Without a fundamental transformation in the way organizations perceive, execute and manage risk, a global collapse of cybertrust would make America's subprime mortgage mess look like a picnic, said Adrian Seccombe, CISO and senior enterprise architect at Eli Lilly.

Seccombe was addressing a group of about 30 IT luminaries during a half-day collaborative panel discussion around de-perimeterization on Thursday afternoon hosted by the Jericho Forum, a think tank of IT executives from public and private sector companies. He advocated a security "trust" model that looks at security radically different than today's current, outside-in risk models.

Instead of assigning a high layer of risk to just about all data, he laid out a data classification model that would assign three layers of trust to the data under a traffic lighting system he feels is achievable in about two years. Under this model, the majority of data would reside in a green zone, some in the yellow zone, and a very small portion of data would actually fit into the red zone. Then rights to that data would be assigned on a reputational system backed by contracts conducted over high-speed XML-based transactions on a long term or per session basis.

"The vast amount of data produced by humans is of low value and we're taking too much time securing all of it when we need only secure the layers that actually are of value to criminals," said Seccombe, who's on the board of managers for Jericho. "We don't need to encrypt meeting minutes, restaurant menus and much of the rubbish data that's being overly-protected today."

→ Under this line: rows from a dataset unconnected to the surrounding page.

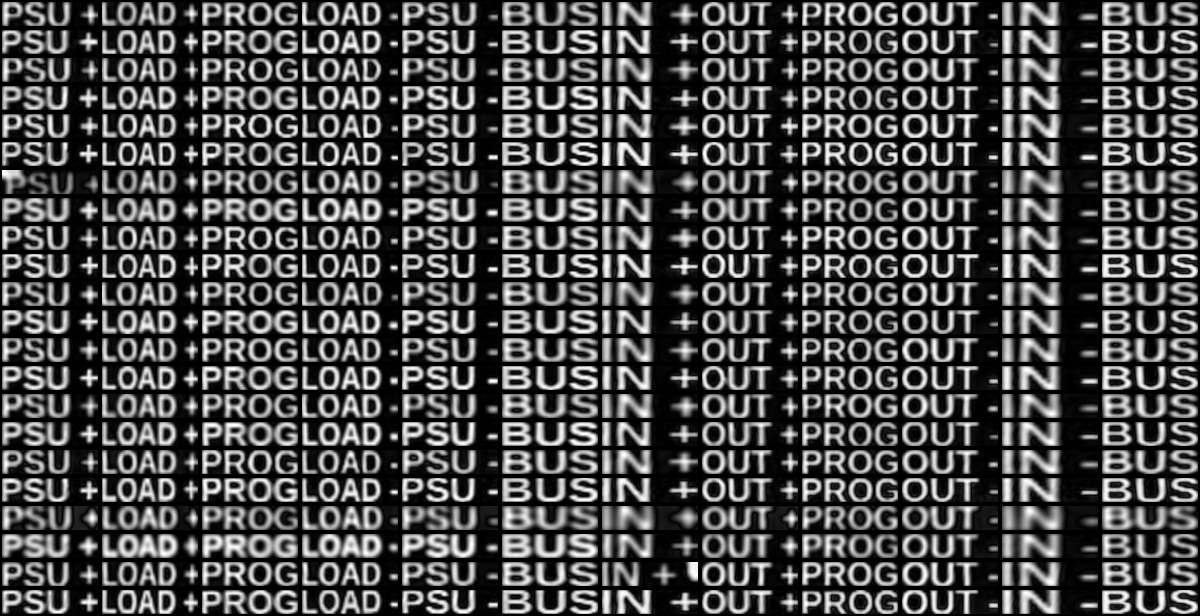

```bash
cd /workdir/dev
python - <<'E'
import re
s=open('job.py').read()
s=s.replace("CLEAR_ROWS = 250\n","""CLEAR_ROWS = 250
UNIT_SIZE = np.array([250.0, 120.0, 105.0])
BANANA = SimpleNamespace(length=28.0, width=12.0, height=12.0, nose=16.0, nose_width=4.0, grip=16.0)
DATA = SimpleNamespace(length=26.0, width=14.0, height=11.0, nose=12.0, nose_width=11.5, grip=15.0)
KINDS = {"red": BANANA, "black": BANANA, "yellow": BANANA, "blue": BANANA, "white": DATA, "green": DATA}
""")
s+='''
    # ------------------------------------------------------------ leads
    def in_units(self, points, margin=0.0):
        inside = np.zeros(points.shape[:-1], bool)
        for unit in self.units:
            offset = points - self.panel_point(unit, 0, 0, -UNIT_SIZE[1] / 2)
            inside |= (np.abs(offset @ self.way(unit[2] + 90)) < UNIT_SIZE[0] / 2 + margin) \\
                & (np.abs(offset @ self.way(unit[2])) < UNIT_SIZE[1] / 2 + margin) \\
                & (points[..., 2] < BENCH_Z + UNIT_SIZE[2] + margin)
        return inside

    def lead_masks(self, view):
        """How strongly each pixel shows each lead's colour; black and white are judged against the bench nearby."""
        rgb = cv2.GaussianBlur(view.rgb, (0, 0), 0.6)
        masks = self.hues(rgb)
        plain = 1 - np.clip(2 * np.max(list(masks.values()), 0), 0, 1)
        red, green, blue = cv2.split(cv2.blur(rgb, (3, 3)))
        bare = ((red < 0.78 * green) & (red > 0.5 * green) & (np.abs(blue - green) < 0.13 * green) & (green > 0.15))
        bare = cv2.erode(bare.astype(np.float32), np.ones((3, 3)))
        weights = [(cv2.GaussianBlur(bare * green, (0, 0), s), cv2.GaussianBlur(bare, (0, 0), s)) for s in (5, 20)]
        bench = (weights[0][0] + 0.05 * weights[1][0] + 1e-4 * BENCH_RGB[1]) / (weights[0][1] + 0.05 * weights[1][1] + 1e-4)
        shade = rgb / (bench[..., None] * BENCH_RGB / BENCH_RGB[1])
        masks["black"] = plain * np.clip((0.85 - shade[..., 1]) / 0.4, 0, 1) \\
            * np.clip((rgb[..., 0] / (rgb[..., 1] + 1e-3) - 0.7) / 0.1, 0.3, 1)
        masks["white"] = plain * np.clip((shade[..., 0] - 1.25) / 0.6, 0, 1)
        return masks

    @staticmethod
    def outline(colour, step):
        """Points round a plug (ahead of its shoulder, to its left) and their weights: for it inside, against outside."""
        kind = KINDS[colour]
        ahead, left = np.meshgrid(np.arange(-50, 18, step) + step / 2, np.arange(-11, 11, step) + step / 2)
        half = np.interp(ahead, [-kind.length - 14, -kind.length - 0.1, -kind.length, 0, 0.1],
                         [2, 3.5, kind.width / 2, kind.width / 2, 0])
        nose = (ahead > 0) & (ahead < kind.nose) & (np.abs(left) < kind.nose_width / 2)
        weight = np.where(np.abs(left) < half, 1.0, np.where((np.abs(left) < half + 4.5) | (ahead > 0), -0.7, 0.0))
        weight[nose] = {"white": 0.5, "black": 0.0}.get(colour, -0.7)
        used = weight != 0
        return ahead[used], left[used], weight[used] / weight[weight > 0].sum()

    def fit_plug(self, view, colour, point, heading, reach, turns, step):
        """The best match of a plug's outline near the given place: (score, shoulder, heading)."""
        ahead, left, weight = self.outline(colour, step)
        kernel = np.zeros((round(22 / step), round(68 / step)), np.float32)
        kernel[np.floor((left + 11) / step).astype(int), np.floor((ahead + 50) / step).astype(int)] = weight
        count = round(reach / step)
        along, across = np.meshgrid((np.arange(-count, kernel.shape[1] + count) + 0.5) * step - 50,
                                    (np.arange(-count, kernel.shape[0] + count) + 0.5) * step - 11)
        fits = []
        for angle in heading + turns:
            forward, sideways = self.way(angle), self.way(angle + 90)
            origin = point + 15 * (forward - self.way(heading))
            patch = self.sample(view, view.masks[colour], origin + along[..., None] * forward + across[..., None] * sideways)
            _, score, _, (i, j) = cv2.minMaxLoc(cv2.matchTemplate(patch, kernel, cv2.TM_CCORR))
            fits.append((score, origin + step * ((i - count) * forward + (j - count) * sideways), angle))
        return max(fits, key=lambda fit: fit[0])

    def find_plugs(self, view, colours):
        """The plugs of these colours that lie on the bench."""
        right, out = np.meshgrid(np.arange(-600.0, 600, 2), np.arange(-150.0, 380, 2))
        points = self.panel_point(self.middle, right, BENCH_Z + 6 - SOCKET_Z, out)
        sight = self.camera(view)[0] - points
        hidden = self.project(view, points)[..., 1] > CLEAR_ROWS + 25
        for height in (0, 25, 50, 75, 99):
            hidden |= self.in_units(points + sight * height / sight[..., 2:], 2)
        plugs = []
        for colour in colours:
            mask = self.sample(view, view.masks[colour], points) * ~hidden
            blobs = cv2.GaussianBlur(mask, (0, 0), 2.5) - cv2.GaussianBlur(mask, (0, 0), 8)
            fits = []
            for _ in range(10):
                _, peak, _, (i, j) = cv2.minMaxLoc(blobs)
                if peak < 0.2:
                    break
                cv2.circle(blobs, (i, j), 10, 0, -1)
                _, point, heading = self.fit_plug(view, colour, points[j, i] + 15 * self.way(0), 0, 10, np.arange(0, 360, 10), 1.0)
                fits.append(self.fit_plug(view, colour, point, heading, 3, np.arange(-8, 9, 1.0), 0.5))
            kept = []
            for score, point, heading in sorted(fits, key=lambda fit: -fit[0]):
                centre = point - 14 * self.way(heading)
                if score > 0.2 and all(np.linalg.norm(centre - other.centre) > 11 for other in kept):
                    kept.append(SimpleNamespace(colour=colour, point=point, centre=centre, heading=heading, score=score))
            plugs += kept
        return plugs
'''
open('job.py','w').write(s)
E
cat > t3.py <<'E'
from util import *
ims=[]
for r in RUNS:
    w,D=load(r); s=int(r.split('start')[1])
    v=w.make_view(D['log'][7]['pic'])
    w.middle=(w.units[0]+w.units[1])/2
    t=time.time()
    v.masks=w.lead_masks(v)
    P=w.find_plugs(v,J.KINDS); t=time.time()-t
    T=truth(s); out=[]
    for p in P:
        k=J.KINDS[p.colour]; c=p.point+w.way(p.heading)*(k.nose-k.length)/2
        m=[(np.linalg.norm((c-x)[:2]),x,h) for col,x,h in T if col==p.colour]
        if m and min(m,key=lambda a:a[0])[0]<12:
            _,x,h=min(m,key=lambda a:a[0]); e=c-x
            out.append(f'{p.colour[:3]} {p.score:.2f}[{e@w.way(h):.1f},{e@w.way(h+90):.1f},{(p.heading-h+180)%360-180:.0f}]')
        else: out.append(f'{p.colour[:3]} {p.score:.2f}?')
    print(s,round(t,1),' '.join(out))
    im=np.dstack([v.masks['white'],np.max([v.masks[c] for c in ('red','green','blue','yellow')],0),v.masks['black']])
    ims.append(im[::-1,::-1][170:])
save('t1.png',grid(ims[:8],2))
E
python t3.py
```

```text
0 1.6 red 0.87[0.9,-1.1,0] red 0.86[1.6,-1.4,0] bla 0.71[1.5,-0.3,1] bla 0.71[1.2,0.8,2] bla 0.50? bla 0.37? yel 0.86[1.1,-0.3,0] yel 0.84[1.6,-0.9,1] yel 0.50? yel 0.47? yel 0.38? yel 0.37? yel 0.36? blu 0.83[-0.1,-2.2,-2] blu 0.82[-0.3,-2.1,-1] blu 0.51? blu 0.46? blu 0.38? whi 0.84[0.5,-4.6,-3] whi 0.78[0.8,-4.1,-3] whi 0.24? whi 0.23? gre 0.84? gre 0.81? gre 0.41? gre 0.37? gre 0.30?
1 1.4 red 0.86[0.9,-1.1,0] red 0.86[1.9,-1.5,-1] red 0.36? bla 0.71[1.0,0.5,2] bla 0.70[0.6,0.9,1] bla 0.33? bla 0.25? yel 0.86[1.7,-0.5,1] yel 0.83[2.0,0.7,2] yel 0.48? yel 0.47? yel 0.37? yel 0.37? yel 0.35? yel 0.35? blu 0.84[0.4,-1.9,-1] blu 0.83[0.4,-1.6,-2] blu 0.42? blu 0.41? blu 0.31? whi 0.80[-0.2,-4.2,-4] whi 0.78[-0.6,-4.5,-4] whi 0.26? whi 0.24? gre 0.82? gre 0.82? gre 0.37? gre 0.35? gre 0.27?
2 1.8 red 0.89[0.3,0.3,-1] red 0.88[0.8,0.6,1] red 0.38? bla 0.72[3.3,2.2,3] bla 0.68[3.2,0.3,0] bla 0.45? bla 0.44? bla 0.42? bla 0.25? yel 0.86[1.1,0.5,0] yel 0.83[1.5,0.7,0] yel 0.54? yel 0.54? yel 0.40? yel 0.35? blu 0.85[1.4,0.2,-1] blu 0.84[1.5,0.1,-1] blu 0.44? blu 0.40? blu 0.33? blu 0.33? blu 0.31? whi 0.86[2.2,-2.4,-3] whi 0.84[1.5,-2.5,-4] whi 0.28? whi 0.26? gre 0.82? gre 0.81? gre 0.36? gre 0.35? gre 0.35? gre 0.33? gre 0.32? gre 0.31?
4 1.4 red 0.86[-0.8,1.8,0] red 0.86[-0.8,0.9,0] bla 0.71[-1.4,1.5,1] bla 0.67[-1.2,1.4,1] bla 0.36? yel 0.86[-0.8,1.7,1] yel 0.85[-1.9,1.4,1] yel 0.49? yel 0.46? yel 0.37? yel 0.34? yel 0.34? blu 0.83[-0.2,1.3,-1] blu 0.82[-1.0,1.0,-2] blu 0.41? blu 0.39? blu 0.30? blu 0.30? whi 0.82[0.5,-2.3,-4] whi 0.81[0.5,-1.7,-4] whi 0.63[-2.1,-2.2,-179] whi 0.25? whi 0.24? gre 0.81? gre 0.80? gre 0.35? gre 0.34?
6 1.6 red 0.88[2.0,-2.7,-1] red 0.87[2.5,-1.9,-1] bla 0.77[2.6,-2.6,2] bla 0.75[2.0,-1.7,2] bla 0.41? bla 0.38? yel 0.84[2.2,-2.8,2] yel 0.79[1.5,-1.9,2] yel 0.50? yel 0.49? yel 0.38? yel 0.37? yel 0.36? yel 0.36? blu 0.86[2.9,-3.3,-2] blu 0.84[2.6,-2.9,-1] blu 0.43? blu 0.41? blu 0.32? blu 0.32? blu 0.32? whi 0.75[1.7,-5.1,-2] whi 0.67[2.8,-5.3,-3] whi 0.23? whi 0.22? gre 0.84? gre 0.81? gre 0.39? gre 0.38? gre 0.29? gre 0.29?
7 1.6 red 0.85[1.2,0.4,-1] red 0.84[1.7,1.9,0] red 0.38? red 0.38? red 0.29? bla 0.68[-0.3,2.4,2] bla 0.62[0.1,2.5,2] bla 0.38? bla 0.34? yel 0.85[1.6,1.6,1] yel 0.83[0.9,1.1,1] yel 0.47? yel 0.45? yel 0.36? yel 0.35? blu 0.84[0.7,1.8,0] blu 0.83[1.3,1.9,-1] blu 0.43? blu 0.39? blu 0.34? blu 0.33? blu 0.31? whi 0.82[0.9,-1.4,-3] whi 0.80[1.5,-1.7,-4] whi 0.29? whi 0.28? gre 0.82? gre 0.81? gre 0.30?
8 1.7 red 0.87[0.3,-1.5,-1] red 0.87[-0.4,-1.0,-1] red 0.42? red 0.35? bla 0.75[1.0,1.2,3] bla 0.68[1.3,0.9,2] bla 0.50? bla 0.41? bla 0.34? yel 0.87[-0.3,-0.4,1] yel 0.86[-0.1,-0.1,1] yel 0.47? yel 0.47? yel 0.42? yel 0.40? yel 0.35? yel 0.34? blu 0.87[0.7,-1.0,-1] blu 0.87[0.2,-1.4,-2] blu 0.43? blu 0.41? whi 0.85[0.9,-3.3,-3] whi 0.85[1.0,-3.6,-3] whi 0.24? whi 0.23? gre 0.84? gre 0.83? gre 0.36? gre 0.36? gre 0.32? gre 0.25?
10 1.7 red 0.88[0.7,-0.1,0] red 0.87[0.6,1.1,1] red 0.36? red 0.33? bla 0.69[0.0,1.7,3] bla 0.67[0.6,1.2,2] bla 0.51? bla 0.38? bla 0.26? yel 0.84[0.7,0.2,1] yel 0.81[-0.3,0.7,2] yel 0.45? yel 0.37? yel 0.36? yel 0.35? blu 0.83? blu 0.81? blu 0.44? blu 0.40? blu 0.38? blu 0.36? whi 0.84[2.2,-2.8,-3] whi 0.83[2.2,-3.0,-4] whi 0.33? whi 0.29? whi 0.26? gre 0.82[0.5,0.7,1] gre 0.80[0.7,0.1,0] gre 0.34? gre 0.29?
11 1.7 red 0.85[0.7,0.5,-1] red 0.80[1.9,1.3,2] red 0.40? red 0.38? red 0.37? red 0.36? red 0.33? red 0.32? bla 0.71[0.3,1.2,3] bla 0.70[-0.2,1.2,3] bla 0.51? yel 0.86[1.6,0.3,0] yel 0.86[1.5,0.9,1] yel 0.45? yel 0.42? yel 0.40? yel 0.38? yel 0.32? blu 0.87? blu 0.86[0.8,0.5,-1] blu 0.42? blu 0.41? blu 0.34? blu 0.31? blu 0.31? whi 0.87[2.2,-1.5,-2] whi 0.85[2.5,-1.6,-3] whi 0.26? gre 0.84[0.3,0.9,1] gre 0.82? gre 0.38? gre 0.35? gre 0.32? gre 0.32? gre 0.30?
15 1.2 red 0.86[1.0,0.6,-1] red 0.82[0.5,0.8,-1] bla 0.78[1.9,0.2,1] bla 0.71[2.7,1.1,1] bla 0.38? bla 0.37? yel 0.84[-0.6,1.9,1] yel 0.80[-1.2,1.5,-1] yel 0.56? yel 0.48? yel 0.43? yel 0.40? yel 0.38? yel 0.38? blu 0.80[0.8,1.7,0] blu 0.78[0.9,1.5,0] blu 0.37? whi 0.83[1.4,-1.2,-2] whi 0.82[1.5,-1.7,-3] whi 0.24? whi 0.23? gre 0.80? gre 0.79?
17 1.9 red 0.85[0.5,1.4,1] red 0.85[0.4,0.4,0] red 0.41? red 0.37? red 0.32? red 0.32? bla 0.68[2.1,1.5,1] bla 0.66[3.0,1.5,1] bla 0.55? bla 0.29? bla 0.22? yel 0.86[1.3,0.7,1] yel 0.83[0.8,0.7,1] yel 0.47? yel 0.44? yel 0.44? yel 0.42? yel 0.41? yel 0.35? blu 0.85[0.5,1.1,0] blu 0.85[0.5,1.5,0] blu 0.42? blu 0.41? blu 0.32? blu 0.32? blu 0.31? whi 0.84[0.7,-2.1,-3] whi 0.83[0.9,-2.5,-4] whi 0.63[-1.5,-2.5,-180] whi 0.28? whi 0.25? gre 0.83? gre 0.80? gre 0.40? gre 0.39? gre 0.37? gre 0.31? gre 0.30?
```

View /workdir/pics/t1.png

In other words, much of what we've perimiterized is mostly irrelevant, and what we need to do is focus on what's relevant, said Terry Gilbert, partner at the security consulting firm Infidel. This, she described as "micro-perimeterization," meaning to wrap the strongest security around just these sets of data.

While everyone agreed that today's risk model isn't working, there was concern from the audience that the model being promoted by Jericho over-simplified the data leakage problem. The main concern was that it wouldn't catch red data that leaked to green or green data that elevated to red.

"What's the red of tomorrow?" asked one journalist in the audience. "And how do you stop it from percolating into red and green zones?"

The other issue is changing mindset, added Mark Kadrich, CEO of The Security Consortium, a security think tank. "Everything I hear at this conference is around managing risk. How are we going to get them to accept that it's about managing trust?"

Participants agreed that any model would have to be flexible enough to accommodate changing data classification, users with varying usage and timeframe needs for data access, and changing regulatory rules.

Whatever we do, we'd better act quickly, said Simmonds, or else risk a collapse of trust on the very systems in which organizations conduct the majority of their critical business operations.